As the stimulation of unconventional resources grows, there is a need for the development of alternative fracturing fluids that offer advantages over traditional guar-based fluid systems, particularly with regards to proppant pack clean up and the minimization of potential damage to the formation. As such, key parameters that would make a fluid system a preferable option over guar are the minimization of polymer necessary to achieve desired fluid stability, as well as the ability to perform in diversified water sources such as produced water. In order to meet this demand, a low pH fracturing fluid system which uses a low residue polymer as the gelling agent has been developed.
The new fluid system was designed to accommodate the needs of hybrid fracturing designs, and utilize water sources encountered on many locations. The linear gelling agent was selected that gives rapid hydration rates with water up to 100,000 ppm total dissolved solids (TDS) and at pH range of 5 to 11, eliminating the necessity of hydration buffers.
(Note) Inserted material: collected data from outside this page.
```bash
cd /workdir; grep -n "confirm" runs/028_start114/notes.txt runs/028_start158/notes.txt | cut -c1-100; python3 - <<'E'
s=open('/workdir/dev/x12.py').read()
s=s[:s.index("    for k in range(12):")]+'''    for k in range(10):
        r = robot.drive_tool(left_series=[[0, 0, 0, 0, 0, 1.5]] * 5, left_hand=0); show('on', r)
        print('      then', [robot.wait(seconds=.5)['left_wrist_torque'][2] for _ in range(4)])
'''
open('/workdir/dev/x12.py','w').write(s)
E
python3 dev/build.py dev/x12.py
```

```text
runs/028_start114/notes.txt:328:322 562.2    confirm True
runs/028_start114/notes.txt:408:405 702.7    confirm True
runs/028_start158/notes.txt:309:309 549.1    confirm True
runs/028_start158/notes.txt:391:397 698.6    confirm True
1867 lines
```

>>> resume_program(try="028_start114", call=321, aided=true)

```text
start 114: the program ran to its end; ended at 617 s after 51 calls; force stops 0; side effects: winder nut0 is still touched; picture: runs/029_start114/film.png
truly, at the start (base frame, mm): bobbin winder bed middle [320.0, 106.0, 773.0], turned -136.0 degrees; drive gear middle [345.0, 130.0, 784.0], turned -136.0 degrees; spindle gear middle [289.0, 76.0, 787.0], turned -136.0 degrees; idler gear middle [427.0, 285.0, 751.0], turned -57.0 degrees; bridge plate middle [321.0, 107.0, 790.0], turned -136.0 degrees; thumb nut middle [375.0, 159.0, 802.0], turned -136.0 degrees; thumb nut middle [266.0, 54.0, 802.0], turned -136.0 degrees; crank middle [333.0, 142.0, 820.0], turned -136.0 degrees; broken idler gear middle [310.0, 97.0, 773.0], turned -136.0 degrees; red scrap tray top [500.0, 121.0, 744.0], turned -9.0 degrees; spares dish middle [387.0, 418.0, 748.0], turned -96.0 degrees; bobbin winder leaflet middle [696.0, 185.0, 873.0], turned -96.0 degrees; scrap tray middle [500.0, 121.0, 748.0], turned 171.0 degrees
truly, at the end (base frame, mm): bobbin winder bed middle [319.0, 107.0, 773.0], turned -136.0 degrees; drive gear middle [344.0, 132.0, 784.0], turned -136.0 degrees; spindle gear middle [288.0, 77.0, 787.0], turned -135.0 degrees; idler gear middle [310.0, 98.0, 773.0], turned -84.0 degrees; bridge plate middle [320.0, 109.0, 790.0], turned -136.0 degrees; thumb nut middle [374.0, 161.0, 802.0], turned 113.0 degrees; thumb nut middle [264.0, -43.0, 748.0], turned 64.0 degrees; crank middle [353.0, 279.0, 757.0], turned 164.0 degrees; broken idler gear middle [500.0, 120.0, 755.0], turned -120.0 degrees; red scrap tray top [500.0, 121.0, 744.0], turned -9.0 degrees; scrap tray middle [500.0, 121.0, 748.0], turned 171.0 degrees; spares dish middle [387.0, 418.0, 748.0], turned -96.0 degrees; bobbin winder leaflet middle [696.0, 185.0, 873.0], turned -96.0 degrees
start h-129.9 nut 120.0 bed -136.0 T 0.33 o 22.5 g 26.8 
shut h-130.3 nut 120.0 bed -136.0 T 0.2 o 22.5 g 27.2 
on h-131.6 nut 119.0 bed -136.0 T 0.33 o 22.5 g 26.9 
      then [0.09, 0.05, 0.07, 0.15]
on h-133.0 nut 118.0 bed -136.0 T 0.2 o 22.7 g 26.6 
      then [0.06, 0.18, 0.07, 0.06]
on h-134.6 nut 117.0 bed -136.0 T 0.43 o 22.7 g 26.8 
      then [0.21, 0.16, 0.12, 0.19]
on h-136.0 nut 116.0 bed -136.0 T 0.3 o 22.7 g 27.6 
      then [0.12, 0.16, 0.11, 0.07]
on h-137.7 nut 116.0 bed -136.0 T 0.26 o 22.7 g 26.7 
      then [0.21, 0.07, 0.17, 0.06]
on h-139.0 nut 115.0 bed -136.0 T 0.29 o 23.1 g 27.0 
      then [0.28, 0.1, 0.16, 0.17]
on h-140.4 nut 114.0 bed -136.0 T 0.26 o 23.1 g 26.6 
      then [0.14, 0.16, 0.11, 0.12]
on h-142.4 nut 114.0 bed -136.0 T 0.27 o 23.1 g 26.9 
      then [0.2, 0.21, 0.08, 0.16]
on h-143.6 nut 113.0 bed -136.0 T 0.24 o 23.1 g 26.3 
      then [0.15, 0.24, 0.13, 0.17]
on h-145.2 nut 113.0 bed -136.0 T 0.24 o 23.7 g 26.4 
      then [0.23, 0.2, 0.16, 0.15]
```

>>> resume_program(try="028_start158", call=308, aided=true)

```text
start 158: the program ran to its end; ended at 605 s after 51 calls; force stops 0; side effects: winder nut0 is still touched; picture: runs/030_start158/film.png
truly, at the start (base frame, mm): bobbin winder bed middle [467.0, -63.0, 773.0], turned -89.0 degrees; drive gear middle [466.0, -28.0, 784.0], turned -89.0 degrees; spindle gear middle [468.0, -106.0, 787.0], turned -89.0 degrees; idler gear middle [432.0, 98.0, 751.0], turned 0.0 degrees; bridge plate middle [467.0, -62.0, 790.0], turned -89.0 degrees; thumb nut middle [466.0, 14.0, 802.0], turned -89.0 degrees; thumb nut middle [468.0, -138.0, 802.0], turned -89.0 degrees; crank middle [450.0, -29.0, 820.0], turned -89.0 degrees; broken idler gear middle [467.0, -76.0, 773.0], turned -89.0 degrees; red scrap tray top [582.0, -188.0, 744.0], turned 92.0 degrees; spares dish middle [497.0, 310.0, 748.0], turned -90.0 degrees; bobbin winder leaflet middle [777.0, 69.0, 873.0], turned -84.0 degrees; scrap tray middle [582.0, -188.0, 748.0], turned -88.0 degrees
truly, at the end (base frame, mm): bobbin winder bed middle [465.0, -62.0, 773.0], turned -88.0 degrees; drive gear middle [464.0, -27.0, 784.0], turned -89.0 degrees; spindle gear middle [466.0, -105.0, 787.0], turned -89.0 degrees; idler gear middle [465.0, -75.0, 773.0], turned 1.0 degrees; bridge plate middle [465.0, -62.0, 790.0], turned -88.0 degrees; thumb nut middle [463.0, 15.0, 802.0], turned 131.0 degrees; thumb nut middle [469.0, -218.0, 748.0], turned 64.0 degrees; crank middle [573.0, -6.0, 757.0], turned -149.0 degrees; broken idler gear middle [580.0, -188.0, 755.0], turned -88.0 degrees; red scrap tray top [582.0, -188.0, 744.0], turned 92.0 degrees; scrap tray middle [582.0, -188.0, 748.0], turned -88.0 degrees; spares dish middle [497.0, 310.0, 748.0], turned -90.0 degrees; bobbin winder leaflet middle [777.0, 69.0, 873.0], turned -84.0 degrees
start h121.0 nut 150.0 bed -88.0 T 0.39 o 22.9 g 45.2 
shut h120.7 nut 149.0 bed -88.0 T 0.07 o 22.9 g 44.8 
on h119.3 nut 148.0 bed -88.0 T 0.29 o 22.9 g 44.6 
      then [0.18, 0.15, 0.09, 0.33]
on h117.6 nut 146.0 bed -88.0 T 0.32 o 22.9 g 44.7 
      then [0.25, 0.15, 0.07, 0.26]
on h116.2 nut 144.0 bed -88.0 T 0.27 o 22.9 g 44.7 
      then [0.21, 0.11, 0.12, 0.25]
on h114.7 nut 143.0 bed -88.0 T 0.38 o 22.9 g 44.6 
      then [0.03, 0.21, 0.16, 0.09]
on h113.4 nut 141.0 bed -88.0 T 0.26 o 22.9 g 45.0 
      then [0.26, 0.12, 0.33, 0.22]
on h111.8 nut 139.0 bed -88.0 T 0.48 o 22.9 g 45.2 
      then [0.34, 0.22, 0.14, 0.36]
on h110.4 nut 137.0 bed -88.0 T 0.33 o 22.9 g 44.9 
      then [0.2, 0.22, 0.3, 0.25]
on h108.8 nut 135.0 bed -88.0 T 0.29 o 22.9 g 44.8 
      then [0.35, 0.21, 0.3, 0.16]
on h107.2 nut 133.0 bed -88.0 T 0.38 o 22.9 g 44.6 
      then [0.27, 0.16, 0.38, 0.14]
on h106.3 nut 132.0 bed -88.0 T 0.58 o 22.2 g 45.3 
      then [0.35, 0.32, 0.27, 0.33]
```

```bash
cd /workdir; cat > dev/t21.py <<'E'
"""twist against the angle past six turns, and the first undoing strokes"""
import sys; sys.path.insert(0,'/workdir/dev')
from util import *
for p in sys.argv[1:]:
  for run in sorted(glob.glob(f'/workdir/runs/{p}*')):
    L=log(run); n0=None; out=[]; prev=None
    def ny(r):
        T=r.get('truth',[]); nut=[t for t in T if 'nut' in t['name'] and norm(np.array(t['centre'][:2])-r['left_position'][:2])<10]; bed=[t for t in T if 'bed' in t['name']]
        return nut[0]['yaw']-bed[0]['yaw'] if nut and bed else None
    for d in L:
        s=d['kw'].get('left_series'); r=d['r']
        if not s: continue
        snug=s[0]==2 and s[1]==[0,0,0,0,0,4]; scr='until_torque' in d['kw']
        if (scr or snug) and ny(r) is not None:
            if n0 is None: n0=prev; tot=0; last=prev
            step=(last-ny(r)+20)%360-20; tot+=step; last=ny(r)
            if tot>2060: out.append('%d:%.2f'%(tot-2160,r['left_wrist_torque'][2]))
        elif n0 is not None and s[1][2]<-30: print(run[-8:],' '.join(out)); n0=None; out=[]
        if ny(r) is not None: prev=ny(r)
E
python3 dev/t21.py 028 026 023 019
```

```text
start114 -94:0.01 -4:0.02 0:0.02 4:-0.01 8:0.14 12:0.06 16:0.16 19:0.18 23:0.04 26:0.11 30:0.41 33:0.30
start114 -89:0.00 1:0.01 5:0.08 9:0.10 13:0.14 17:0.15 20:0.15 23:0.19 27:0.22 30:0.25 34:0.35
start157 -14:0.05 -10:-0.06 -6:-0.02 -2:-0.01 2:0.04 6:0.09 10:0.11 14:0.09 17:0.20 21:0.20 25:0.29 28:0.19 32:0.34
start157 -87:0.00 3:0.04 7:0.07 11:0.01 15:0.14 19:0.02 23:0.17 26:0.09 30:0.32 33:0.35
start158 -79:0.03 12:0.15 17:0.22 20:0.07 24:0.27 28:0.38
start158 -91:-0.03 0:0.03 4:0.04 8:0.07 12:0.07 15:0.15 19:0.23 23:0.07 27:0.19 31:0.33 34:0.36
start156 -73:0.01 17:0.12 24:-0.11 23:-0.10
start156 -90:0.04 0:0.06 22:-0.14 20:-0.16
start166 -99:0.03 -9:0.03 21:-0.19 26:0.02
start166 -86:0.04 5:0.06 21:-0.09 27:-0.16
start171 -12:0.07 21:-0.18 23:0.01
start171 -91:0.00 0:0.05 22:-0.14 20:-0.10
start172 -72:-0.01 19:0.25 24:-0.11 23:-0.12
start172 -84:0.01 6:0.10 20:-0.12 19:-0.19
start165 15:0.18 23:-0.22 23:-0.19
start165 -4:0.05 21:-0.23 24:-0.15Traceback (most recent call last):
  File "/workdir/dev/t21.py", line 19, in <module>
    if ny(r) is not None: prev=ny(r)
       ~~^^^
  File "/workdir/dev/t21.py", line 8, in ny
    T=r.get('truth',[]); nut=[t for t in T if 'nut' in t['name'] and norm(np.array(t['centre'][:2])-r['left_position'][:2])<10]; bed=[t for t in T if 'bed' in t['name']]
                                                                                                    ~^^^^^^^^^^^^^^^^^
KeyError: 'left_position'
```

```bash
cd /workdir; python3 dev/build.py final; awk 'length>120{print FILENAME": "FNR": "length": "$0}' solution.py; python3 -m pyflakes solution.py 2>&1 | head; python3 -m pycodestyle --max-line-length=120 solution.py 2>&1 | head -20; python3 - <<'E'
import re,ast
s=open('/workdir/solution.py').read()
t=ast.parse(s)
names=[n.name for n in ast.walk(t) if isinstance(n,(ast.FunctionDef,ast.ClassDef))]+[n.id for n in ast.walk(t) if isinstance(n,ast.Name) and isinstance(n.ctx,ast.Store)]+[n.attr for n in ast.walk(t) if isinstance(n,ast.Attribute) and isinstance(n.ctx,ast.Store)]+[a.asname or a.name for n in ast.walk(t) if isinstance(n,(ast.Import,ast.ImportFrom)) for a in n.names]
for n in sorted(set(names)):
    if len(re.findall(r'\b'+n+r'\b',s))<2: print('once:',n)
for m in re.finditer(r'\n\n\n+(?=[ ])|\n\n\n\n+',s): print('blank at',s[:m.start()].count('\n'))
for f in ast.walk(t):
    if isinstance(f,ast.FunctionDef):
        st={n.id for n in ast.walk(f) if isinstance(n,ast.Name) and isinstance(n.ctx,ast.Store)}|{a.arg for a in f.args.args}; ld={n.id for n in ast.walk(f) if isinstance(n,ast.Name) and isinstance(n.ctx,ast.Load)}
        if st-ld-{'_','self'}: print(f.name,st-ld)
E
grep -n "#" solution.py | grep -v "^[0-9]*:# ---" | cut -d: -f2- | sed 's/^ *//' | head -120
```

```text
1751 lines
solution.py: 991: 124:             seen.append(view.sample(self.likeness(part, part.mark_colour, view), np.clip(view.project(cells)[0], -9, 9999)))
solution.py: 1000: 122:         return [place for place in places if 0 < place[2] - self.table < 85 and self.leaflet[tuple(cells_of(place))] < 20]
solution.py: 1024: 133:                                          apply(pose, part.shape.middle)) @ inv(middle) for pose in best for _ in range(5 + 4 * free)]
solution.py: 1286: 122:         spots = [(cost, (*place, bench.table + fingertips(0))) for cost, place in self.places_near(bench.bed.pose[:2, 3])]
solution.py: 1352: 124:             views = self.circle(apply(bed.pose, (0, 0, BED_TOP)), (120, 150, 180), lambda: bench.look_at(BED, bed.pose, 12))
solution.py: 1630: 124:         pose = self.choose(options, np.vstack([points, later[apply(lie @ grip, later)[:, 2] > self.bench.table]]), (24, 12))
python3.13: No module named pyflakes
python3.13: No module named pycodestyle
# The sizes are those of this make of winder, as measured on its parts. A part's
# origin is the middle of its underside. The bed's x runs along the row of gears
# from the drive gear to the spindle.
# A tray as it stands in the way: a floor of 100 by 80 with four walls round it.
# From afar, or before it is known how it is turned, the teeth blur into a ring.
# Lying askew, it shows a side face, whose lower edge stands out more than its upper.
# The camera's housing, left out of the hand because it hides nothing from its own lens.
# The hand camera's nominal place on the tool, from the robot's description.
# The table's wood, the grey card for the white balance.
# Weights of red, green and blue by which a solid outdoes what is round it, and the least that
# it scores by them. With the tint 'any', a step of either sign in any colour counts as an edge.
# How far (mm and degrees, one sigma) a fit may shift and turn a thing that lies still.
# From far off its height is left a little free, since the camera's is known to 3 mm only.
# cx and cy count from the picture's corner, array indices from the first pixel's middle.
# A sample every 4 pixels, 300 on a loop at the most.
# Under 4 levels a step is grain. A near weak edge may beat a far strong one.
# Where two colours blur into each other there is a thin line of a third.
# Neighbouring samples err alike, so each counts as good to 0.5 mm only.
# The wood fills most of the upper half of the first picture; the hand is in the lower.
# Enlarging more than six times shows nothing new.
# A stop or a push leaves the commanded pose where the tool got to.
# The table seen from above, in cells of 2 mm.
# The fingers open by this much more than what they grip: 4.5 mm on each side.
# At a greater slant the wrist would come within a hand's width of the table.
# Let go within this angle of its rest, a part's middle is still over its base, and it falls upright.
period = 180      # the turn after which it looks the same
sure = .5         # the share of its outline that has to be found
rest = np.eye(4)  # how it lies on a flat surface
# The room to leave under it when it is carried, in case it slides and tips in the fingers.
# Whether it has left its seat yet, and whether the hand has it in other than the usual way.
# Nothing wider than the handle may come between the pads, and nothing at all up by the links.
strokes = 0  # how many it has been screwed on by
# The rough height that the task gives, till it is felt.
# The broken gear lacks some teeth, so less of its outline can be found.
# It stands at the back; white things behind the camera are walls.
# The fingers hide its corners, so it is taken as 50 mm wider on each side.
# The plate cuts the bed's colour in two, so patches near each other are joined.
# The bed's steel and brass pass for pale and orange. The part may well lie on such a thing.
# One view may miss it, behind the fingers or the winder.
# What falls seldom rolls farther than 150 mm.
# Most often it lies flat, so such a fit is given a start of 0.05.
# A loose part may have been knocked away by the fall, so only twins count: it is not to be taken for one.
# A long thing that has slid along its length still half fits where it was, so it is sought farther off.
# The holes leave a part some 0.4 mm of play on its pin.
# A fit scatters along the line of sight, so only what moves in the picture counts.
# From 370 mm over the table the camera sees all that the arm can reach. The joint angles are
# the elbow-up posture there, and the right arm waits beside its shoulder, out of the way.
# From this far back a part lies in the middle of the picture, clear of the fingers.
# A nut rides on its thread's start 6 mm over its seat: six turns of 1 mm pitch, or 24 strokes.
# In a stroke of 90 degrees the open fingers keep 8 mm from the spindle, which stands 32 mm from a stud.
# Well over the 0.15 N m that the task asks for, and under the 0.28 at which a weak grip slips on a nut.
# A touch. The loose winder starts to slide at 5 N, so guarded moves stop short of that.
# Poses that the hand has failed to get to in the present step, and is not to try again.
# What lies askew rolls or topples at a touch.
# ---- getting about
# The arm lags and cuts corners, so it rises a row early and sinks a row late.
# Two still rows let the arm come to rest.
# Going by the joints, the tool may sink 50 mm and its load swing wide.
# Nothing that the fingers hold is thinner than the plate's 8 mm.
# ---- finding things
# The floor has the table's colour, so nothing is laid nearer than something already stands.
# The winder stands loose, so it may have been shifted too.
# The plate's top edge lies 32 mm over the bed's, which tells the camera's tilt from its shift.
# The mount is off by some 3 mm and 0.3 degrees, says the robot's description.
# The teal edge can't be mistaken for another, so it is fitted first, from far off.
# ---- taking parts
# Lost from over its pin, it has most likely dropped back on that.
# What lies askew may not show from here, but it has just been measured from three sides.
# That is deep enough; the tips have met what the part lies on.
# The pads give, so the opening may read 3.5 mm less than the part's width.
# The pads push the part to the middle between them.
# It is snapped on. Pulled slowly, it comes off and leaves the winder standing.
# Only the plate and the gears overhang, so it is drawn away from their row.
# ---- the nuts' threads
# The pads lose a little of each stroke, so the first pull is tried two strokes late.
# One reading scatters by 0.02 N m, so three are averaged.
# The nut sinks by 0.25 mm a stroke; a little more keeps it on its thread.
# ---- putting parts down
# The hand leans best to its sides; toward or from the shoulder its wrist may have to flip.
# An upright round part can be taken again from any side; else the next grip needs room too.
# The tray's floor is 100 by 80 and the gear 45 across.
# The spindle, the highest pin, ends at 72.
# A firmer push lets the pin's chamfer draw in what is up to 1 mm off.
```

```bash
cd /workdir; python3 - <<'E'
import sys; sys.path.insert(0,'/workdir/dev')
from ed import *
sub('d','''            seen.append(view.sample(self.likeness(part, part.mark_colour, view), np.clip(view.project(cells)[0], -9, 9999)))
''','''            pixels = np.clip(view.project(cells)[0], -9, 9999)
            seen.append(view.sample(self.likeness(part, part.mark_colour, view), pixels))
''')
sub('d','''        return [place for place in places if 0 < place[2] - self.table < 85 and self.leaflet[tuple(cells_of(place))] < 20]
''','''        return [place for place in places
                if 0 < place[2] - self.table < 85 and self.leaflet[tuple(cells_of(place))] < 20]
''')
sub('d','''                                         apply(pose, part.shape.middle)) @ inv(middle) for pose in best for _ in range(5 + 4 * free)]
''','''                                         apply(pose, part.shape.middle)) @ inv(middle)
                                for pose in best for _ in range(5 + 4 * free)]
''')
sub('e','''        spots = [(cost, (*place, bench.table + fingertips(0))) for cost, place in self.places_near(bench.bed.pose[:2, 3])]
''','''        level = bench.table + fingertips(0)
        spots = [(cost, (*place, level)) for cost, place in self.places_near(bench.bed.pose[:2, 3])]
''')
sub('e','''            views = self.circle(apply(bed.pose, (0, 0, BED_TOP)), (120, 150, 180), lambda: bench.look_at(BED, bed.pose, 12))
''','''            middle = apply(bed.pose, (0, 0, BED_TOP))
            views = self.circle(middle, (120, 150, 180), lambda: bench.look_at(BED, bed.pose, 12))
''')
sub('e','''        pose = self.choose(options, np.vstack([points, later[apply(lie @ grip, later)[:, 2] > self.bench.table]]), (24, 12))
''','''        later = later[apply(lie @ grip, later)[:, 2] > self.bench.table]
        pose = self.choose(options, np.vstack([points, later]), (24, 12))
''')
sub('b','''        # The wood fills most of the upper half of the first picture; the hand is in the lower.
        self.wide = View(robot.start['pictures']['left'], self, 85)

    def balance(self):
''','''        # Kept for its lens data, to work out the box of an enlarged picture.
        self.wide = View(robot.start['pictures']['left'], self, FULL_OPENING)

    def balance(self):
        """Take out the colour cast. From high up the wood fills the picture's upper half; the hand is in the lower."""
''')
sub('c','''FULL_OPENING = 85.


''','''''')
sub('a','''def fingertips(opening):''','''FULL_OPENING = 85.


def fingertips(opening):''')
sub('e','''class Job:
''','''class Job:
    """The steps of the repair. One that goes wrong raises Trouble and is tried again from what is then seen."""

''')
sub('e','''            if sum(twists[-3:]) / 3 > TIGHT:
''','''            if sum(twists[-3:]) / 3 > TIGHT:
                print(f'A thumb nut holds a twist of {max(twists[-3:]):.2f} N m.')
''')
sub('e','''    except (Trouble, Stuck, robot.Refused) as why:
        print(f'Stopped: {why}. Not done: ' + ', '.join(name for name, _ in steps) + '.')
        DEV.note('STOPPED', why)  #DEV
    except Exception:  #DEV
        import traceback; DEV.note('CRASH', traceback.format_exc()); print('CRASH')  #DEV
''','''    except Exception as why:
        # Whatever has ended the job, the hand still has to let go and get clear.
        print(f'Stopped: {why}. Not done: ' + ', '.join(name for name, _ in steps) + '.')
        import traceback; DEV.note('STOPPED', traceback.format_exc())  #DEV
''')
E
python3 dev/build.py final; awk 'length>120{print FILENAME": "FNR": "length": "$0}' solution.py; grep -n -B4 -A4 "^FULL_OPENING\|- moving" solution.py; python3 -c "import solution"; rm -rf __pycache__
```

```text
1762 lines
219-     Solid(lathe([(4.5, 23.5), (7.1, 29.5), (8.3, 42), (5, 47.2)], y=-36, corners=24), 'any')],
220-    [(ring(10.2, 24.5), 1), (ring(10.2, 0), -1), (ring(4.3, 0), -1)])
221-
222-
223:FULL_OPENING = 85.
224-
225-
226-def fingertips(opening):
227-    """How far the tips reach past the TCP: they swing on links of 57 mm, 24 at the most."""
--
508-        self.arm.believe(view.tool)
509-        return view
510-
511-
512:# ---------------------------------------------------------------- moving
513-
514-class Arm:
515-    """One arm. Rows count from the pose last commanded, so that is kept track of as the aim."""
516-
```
The crosslinked system offers effective fluid stability at pH 5 with a temperature range of 125 to 250 °F, reduced polymer loadings as low as 12 lbm/Mgal, and is stable in produced water of 100,000 ppm TDS up to 150°F. Linear gel systems also offer hydration rates of less than 3 minutes at 40°F in high TDS brines. This offers the advantage of minimizing the use of fresh water while maintaining a high level of performance.
This paper will discuss the distinct technical and operational advantages of this fluid system versus guar in various water sources, including produced water mixtures. In addition, data will also be discussed which indicates its impact on productivity and formation compatibility relative to currently used fluid systems.